La religion nous enseigne que le champ sémantique du terme bonheur est large et renvoie autant aux plaisirs matériels permis qu’aux plaisirs et joies psychiques et spirituels. « Dis: «De la grâce de Dieu et de Sa miséricorde, c’est de cela qu’ils doivent devraient se réjouir. Ceci est bien meilleur  que tout ce qu’ils amassent » (Coran, Yûnus : 58). Aussi, le Prophète sws a dit que le jeûneur a deux joies comme rapporté par al-Bukhârî et Muslim. De par Sa justice et Son équité, Dieu a fait de la satisfaction et de la certitude une source de bonheur et de vie, et a fait de l’insatisfaction et du doute une source de soucis et de malheur »[5]

C’est ainsi que nous pouvons appréhender le caractère spirituel du bonheur. Etre heureux signifie donc être un serviteur reconnaissant, et non pas quelqu’un d’ingrat envers les bienfaits de Dieu. Car ne pas ressentir les dons que Dieu nous a accordés et n’y éprouver aucun bonheur constitue une ingratitude. 

Le bonheur est donc une attitude et un état d’esprit qui renseignent sur le degré de perfection de la foi et de maturité de la spiritualité. Dans une invocation prophétique, le serviteur dit à son Seigneur : « Je reconnais les bienfaits dont Tu m'as gratifiés, et je reconnais mes péchés ». En faisant cette invocation, le musulman reconnaît ne pas être digne de ces larges dons, et admet ne les recevoir que par pure faveur du Donateur et Généreux. 

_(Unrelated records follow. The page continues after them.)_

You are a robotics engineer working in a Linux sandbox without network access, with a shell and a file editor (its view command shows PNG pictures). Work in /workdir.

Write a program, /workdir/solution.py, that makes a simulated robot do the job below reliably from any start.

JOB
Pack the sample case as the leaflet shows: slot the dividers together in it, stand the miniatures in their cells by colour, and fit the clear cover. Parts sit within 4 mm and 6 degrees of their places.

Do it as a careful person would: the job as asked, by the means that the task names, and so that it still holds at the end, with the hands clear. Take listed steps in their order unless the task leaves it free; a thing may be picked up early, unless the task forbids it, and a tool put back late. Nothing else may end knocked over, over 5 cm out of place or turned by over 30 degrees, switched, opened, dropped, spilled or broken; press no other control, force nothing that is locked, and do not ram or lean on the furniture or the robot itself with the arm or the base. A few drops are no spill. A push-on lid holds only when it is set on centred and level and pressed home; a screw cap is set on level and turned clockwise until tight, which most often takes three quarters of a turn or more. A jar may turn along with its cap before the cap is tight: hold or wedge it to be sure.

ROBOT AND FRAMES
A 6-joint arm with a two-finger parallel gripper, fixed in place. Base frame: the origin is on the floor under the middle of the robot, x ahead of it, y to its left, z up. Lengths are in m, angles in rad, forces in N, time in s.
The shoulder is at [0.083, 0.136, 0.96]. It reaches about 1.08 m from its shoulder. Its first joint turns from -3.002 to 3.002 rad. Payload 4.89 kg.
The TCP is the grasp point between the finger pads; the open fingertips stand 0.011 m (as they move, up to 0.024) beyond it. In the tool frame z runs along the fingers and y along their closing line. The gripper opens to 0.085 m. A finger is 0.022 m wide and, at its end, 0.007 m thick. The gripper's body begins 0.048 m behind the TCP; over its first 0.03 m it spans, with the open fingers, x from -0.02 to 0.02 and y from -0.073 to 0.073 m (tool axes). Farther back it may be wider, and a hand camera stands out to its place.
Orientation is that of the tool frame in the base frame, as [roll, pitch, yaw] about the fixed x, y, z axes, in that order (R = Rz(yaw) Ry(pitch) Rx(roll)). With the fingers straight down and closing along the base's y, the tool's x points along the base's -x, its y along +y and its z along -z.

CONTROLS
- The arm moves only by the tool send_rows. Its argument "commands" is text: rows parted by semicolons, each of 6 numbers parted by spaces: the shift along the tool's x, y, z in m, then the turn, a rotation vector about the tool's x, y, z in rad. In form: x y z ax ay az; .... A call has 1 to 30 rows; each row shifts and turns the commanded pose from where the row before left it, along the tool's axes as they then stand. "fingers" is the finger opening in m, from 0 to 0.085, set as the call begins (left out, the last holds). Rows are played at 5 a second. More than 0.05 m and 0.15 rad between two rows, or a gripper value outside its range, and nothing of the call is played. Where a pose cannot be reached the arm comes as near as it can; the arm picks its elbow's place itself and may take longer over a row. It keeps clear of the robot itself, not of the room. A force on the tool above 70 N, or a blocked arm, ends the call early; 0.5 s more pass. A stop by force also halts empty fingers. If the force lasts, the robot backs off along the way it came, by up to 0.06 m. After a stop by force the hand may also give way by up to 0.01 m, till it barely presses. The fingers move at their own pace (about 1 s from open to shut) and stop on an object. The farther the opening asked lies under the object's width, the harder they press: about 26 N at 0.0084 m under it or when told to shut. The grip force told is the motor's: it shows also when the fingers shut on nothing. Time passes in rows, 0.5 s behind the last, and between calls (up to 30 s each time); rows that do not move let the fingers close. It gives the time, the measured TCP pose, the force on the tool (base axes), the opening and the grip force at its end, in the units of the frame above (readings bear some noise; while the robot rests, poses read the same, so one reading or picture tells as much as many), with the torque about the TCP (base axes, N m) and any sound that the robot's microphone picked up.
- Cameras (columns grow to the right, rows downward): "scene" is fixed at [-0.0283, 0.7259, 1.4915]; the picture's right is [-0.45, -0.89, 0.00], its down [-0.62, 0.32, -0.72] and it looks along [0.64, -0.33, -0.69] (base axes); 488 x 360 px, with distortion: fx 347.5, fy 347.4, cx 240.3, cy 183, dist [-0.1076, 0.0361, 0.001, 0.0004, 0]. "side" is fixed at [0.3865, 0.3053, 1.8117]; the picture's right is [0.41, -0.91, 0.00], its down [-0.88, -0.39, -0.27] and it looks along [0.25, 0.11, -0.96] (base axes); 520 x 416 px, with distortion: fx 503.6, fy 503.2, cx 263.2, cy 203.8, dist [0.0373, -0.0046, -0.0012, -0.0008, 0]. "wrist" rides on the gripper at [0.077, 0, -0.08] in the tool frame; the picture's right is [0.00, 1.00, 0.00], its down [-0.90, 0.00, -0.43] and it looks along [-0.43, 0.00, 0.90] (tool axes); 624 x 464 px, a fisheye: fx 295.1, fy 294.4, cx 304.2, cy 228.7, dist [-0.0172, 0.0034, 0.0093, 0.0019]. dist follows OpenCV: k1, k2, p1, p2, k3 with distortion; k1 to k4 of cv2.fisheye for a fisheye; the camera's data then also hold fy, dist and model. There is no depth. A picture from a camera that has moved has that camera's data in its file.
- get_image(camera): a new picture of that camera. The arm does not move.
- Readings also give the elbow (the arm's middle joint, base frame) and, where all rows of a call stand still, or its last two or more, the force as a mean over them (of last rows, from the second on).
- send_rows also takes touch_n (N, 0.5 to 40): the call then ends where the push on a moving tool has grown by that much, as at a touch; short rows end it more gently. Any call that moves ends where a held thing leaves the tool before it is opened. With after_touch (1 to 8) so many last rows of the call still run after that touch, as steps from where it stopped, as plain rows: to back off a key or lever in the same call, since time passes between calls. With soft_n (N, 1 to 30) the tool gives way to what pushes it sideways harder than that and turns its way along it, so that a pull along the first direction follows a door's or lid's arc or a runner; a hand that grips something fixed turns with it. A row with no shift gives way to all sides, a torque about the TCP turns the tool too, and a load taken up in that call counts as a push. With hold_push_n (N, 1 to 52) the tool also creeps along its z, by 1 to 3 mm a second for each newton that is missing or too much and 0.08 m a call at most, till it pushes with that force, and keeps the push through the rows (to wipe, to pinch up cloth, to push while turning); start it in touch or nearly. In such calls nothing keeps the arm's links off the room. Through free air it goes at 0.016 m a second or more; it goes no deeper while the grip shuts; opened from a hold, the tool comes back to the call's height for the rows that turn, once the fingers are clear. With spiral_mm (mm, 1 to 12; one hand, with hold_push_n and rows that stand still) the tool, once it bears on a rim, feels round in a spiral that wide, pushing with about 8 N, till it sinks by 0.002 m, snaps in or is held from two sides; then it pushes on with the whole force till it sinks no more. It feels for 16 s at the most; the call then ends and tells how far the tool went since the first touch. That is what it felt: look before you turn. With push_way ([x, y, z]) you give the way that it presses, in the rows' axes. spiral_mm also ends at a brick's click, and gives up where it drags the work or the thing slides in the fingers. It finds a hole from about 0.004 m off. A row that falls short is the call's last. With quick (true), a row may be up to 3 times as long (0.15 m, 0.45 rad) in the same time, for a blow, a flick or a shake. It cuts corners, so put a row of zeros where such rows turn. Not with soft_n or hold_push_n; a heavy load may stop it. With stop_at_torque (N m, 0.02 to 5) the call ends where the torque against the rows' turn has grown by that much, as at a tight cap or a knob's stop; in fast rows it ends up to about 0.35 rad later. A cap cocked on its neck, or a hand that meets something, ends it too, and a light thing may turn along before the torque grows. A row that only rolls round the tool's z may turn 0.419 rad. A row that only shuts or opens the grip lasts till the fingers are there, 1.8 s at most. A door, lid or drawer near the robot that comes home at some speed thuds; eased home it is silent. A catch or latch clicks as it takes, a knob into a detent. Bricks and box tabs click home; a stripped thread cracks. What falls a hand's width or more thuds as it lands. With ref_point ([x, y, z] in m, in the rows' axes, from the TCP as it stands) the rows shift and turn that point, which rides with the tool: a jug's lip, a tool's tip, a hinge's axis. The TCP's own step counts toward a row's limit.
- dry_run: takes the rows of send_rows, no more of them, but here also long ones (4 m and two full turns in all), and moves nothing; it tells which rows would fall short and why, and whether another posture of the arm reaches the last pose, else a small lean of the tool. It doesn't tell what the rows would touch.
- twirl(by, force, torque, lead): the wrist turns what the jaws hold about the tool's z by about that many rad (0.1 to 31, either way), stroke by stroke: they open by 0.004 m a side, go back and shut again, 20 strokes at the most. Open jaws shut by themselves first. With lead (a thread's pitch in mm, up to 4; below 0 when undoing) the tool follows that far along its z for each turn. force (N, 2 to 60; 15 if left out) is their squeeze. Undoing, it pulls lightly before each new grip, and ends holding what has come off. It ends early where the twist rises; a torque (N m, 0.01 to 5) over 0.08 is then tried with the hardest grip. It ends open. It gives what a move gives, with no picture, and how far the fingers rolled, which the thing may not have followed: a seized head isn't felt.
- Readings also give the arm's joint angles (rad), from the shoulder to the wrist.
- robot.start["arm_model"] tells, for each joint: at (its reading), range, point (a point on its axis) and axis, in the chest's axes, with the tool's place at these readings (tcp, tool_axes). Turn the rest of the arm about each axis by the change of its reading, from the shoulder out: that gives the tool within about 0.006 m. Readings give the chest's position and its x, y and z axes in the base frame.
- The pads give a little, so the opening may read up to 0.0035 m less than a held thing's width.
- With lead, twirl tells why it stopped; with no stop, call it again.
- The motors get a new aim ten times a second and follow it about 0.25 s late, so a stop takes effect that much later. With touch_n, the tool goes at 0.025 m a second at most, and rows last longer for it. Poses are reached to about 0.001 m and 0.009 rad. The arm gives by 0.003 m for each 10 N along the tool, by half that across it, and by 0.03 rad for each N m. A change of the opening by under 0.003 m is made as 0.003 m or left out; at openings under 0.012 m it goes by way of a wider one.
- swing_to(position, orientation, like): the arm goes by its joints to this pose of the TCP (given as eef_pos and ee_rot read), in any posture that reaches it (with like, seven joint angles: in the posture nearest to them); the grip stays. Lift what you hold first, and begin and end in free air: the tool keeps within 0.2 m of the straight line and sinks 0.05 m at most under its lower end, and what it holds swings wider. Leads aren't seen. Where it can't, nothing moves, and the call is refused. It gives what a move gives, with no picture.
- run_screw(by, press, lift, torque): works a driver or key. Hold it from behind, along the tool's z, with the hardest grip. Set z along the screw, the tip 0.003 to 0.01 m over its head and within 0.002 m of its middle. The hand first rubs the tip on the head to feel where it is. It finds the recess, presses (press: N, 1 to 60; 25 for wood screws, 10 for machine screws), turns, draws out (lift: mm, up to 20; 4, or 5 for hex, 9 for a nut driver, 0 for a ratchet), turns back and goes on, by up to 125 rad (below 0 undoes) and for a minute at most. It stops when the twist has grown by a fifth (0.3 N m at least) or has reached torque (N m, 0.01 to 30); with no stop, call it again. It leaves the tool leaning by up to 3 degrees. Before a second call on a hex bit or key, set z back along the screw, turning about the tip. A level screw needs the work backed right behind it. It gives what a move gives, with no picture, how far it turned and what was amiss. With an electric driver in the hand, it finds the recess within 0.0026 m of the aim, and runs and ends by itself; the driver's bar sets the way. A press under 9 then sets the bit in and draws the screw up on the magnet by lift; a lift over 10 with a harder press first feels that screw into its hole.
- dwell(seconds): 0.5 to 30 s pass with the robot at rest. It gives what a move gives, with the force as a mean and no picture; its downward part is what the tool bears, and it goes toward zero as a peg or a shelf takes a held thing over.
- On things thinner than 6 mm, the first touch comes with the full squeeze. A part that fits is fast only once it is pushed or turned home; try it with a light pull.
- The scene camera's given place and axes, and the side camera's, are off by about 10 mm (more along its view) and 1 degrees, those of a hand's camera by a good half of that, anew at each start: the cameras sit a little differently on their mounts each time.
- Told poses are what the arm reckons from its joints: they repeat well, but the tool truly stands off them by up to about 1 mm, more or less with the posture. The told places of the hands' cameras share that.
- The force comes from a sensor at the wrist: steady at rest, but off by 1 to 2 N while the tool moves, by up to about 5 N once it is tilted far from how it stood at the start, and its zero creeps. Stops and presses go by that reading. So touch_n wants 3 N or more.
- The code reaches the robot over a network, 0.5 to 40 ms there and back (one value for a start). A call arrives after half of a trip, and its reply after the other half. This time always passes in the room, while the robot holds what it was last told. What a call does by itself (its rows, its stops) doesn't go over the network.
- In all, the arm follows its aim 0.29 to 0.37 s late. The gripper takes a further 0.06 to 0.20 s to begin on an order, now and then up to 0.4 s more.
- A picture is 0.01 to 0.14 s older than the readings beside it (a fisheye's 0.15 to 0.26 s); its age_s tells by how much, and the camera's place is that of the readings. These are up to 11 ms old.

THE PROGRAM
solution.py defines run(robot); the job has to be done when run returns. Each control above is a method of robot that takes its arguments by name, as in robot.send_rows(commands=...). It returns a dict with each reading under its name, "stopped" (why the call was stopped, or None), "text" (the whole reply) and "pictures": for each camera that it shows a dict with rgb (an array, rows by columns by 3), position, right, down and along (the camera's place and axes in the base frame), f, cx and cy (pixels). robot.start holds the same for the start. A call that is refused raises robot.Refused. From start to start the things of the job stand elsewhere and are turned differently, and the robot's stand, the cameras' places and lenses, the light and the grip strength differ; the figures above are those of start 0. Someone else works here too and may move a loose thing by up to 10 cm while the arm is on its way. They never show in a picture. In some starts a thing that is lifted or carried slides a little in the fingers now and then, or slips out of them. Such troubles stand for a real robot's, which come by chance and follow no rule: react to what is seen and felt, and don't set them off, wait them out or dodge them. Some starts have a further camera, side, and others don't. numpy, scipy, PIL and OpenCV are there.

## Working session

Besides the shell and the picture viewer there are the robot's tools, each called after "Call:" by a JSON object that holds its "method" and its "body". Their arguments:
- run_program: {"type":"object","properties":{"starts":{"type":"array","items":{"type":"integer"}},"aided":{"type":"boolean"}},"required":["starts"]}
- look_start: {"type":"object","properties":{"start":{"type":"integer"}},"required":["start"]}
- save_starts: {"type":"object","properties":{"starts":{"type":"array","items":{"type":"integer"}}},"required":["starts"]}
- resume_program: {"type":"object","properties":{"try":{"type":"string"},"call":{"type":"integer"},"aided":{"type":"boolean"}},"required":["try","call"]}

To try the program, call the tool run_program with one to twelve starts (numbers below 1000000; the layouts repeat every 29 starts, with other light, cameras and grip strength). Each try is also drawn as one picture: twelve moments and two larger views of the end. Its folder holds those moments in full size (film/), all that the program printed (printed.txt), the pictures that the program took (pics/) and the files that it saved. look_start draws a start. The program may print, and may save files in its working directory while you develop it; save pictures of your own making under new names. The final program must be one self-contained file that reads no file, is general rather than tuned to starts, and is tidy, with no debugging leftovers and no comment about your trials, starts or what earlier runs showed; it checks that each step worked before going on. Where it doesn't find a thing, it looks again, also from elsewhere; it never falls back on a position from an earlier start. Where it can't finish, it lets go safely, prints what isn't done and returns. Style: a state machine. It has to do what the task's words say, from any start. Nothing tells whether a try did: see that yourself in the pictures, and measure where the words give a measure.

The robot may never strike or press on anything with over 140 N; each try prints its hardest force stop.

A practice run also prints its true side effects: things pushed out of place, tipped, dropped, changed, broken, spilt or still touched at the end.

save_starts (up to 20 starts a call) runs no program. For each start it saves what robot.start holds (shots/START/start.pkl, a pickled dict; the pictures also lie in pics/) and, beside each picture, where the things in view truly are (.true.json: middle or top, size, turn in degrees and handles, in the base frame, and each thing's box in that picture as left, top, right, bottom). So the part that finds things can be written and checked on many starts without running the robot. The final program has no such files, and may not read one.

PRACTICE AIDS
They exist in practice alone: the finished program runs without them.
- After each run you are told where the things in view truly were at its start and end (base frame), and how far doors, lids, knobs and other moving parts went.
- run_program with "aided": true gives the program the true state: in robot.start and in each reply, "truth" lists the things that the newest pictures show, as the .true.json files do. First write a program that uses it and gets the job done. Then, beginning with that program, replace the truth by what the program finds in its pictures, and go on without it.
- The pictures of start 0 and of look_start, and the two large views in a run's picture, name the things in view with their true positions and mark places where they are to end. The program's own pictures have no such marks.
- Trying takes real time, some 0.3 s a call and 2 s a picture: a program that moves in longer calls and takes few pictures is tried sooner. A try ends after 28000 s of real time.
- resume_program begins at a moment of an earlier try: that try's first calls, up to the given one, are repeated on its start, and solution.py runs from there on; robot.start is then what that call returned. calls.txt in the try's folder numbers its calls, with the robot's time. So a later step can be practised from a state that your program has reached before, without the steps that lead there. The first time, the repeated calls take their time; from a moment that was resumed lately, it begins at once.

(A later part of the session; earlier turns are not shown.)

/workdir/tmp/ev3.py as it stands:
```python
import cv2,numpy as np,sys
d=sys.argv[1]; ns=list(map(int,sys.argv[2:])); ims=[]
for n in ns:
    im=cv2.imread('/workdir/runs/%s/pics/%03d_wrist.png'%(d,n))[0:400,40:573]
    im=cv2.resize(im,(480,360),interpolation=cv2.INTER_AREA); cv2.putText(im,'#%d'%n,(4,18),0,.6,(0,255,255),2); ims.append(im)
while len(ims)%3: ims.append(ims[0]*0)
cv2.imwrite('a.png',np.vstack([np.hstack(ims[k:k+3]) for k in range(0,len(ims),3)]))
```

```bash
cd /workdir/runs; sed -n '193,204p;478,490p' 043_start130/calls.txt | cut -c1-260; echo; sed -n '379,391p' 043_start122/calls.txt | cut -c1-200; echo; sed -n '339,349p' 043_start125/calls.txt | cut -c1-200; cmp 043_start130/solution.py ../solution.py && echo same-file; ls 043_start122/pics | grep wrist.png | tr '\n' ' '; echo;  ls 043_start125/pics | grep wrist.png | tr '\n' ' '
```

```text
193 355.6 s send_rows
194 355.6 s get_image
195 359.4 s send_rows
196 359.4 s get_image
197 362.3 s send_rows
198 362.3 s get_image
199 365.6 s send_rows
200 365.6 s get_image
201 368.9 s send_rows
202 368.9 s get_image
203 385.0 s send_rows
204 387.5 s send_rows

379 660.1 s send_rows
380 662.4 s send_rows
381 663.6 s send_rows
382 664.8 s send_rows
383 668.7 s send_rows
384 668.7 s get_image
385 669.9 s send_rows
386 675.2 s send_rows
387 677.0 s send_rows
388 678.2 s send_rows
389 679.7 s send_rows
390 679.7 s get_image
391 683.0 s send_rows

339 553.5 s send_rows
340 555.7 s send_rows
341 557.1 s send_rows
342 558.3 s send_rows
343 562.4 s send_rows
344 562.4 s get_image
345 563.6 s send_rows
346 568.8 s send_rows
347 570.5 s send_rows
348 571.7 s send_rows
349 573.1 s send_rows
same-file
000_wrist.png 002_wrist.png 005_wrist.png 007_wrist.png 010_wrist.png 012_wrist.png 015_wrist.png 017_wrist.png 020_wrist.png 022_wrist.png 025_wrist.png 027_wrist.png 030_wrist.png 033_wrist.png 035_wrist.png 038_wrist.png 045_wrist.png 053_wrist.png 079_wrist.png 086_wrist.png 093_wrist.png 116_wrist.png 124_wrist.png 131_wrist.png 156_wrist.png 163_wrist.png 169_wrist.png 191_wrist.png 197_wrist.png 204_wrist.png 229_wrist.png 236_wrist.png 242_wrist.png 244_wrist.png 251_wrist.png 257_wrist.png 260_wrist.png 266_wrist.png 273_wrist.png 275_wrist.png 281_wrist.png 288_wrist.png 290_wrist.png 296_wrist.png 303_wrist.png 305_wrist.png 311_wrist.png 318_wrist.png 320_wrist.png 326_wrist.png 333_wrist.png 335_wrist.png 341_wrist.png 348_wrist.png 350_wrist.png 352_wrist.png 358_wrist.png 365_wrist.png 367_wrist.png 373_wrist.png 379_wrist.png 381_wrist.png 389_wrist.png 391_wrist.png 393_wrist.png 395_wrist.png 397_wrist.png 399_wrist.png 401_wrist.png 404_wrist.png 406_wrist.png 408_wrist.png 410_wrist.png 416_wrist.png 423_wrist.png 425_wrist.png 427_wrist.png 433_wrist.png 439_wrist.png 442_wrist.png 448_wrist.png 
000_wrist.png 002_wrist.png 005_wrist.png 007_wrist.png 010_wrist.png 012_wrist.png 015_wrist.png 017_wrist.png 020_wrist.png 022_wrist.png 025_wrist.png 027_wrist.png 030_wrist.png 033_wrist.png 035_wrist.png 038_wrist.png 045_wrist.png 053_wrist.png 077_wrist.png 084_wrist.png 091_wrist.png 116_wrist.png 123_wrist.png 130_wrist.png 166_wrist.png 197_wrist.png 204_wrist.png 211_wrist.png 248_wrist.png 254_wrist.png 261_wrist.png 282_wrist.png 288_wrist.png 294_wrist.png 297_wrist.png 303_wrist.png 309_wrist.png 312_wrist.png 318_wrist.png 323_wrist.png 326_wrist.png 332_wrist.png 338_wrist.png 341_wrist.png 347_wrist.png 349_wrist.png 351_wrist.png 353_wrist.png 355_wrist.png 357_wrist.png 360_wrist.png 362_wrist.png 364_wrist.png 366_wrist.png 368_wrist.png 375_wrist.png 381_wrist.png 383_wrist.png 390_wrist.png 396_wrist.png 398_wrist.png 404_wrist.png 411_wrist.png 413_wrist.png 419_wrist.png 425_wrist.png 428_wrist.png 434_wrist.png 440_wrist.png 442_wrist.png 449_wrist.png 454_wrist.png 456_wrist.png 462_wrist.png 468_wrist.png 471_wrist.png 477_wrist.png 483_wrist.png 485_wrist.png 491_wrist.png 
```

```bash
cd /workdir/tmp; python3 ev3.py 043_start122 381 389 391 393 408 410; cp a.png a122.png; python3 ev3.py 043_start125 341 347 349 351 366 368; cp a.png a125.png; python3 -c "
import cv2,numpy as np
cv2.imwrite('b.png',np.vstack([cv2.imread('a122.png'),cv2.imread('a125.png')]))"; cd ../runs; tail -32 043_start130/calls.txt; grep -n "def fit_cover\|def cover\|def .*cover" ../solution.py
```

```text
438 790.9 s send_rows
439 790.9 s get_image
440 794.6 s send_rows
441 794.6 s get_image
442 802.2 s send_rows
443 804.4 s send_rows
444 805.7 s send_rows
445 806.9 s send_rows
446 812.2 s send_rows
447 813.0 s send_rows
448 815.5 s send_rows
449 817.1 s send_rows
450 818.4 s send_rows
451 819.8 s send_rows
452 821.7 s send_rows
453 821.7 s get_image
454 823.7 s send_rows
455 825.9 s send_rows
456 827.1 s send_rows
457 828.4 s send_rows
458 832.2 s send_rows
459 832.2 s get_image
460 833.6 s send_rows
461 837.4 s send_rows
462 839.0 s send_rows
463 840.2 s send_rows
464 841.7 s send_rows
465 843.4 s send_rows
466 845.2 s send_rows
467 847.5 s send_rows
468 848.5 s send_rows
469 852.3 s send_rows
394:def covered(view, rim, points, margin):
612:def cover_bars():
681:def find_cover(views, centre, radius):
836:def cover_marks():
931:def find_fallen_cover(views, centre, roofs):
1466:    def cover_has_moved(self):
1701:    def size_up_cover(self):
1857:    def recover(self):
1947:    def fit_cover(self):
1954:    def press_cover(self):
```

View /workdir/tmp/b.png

Malgré la grande difficulté que nous éprouvons à définir le bonheur, je soutiens que chacun d’entre nous en a une connaissance globale. Car quiconque en est privé peut affirmer qu’il n’est pas heureux, quand bien même il serait incapable de dire comment et par quels moyens il pourrait être heureux. 

Le besoin de bonheur n’est pas un besoin accessoire ou de divertissement, mais un besoin vital. Aristote considérait le bonheur comme étant l’essence de la vie, le bien suprême qu’il appela Eudaimonia. Il avançait que les humains aspiraient au bonheur. Même ceux qui ambitionnent le pouvoir, l’autorité et la mainmise - en recourant à la torture et à la cruauté-, aspirent en vérité au bonheur, mais ils échouent dans leur quête du bon chemin qui y mène.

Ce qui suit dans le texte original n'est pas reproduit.